Parallel computing: As the employment of numerical methods is computational expensive one focus will be the efficient implementation of algorithms on modern computer architectures (e.g. parallel processing). Most of the involved partners have own parallel computational facilities (e.g. Linux Clusters) or access to national supercomputer centers (with substantial computer time grants). Some of the techniques above are easier some are more difficult to parallelize. One of the main objectives of the proposed RTN is to provide (towards the end of the project) an extensive archive with programs for seismic wave propagation on many scales. As computers are always slow computers, those algorithms need to be provided in parallelized form. It can be considered an advantage or disadvantage that the software industry was not capable of providing stable automatic tools to parallelize even relatively basic algorithms (attempts such as High Performance Fortran failed). This, however, had the consequence that everybody today is using more or less the same standard: the message passing interface (MPI). This is a library with which any Fortran or C program can be linked. MPI programs are - with some limitations - portable and hardware independent. The (young and experienced) scientist involved in computational seismology in the coming years will need to be familiar with the basic MPI concepts and therefore one of the objectives of this RTN is to provide training in theory and practice in the field of parallel algorithms and their implementation.
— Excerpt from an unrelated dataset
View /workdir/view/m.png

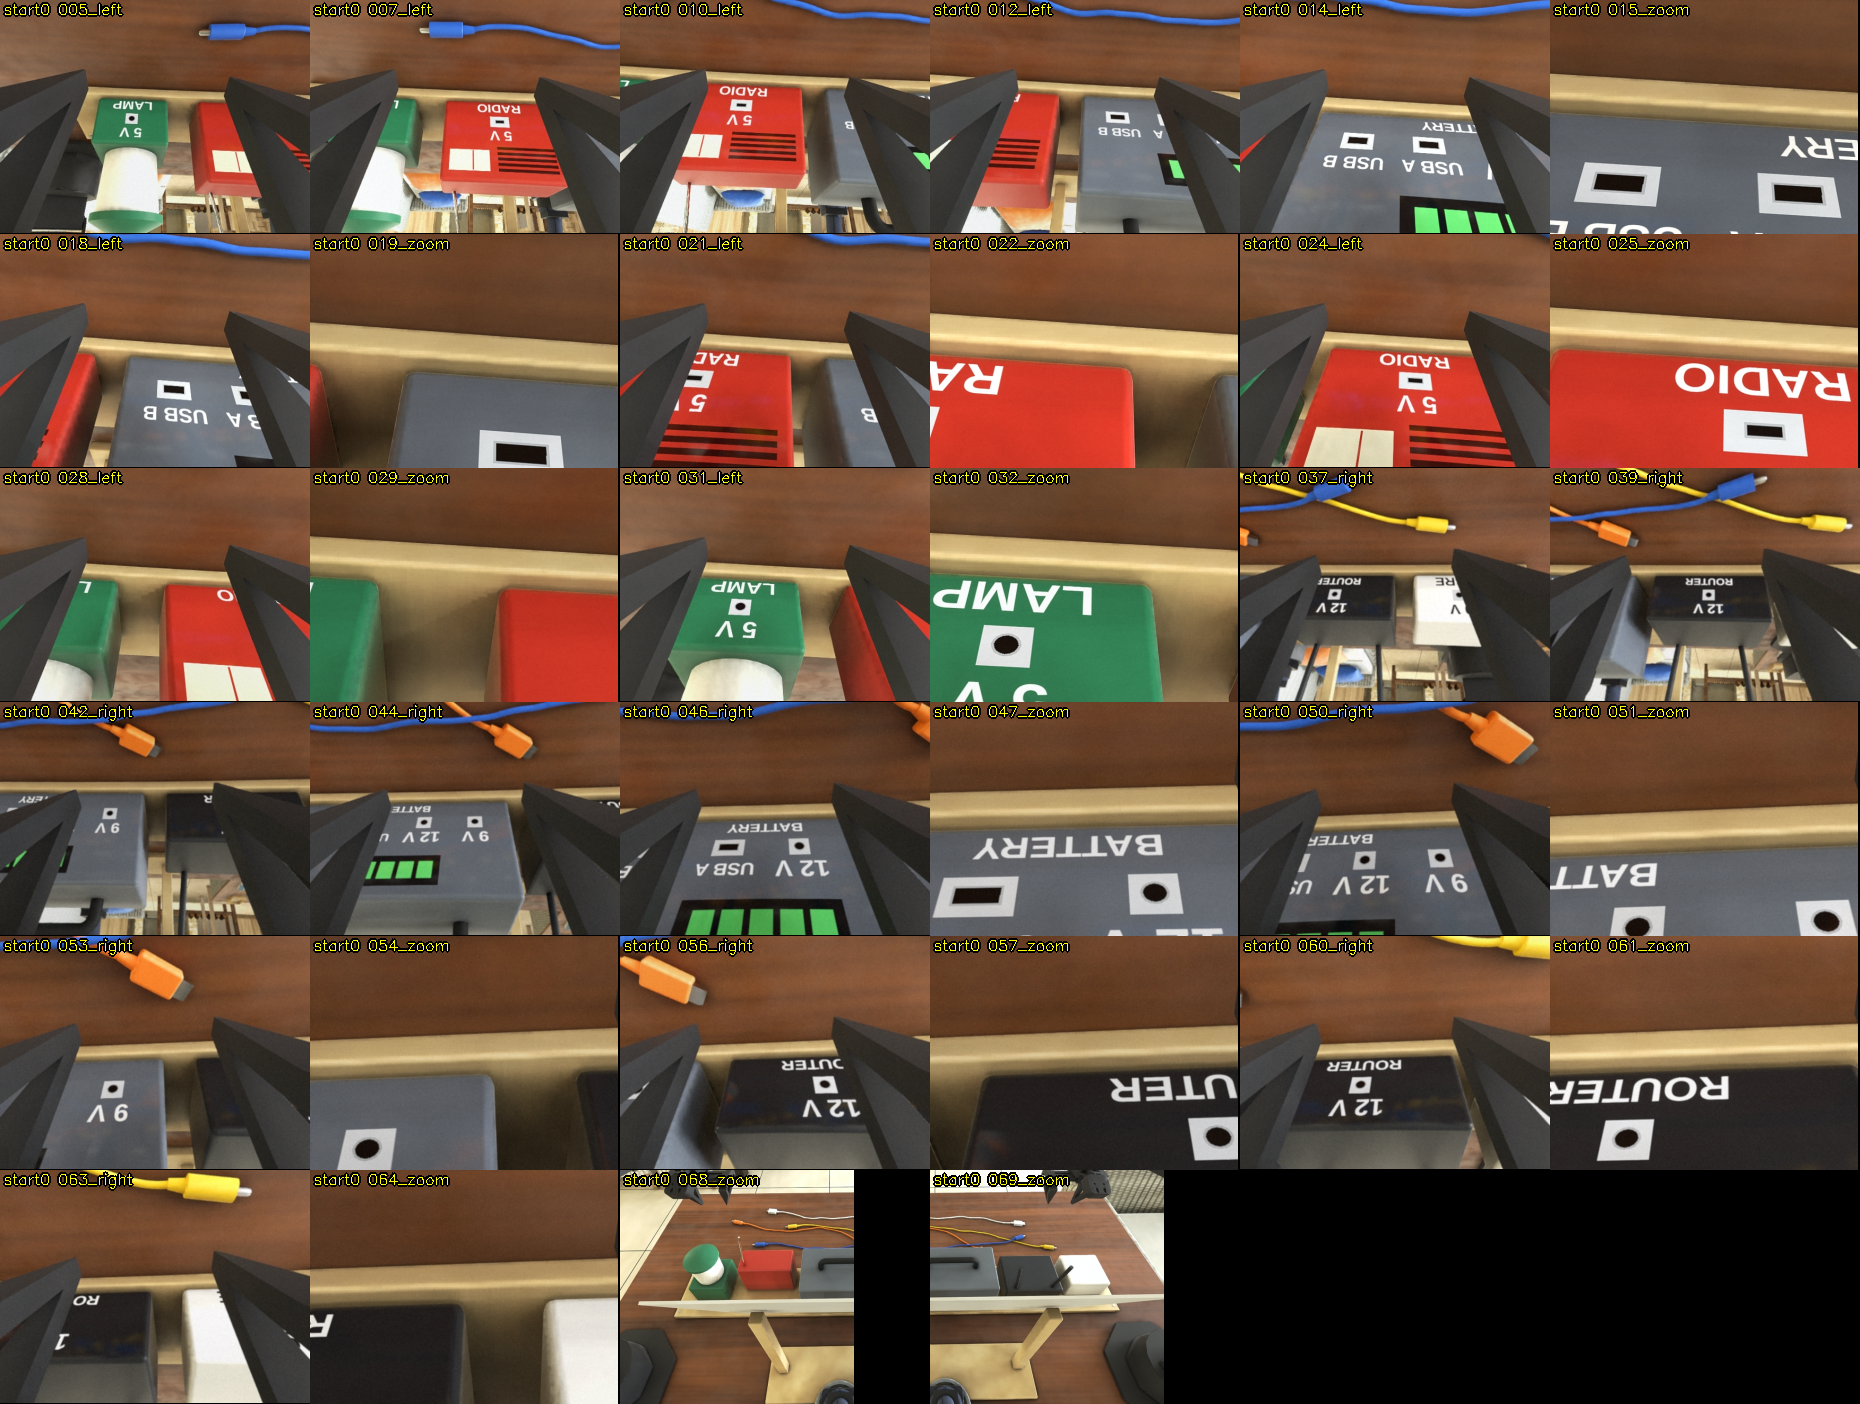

Other techniques (particle approaches, unstructured grids): Several methodologies that do not fall under the categories above are being applied by research groups involved in this network. An example is an approach that uses particle based discrete (non-continuum) mechanics to model wave propagation in fractured, fluid-saturated rock under ambient crustal stress conditions. This approach is validated against specifically designed physical laboratory experiments. Obviously this is a method that will address problems in reservoir wave propagation. Furthermore there are attempts to develop numerical methods for wave propagation that work on arbitrary unstructured (possible time-evolving) grids. If combined with approaches such as optimal operators there is a chance that such methods are comparable to finite elements, while being conceptually more simply.